Добавить в цитаты Настройки чтения

Страница 3 из 8



— Чем ты думала?

— Чем думала, то и получилось, — пробормотала я и принялась оправдываться. — Он говорил, что умирает, что сердце у него…

— Какое сердце, Лида? Посмотри на этого бугая. У него вместо сердца мотор тракторный.

Будто в подтверждение ее слов, молодой человек глубоко вздохнул, повернулся на бок, повозился, удобно устраиваясь. Нос его пришелся точно в обувную полку, еще точнее — в мои туфли. Он еще раз втянул воздух и… захрапел.

— Лида!

В моем имени, как его произнесла Майка, было все: возмущение, испуг, подозрение в сумасшествии, отчаяние и страстное желание услышать от меня внятное объяснение происходящему.

Что я могла ей сказать?

Если откровенно, буйное воображение и способность к самовнушению иногда приводят меня в состояние глубокой паники.
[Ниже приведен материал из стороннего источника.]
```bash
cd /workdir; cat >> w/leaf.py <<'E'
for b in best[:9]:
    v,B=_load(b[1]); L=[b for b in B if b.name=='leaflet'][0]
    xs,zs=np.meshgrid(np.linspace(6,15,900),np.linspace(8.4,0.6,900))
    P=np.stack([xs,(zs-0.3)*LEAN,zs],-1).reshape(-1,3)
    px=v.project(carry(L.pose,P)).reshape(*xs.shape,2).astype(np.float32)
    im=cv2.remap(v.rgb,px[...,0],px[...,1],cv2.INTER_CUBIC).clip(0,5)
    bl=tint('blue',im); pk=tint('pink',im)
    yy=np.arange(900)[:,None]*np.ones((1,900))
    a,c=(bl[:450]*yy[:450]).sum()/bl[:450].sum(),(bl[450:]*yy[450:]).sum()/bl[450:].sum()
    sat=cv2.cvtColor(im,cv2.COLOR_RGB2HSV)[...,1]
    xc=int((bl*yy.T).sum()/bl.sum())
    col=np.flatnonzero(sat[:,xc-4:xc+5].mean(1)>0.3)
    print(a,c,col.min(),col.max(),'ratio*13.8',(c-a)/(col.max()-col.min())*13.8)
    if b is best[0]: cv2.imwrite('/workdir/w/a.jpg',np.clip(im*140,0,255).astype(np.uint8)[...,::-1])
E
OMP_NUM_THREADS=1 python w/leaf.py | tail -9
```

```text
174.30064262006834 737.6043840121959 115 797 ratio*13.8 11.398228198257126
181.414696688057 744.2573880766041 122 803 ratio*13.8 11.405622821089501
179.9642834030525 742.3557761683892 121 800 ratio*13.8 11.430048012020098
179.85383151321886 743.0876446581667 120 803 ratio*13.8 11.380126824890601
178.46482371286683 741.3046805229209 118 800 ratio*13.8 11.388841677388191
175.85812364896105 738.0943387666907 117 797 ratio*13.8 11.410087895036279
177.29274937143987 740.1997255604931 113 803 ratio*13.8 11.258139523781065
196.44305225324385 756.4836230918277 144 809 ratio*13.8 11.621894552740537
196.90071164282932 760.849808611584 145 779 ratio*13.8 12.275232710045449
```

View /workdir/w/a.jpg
Однажды в детстве, сидя дома, безо всяких поводов, вдруг представила, что маму сбила машина. Мамочка умирает, окровавленную, ее везут в больницу… Последние вздохи — и мамы больше нет. «Скорая», минуя больницу, подкатывает к моргу… Никогда самой дорогой и любимой мамочки больше не будет рядом. Не утешит, не обнимет, не поругает, не посмеется над моими проделками — исчезнет. Буду жить с бабушкой, которая по утрам станет кормить ненавистной овсянкой, ходить на кладбище, где рядом с папиной и прабабушки могилками появится мамина… Отчетливо представила надгробный памятник, как кладу к нему цветочки… Горе захлестнуло меня. К тому времени, когда мама пришла с работы, я уже три часа бурно рыдала. И потом еще долго висела у нее на шее, твердя сквозь икоту: «Ты живая, живая!»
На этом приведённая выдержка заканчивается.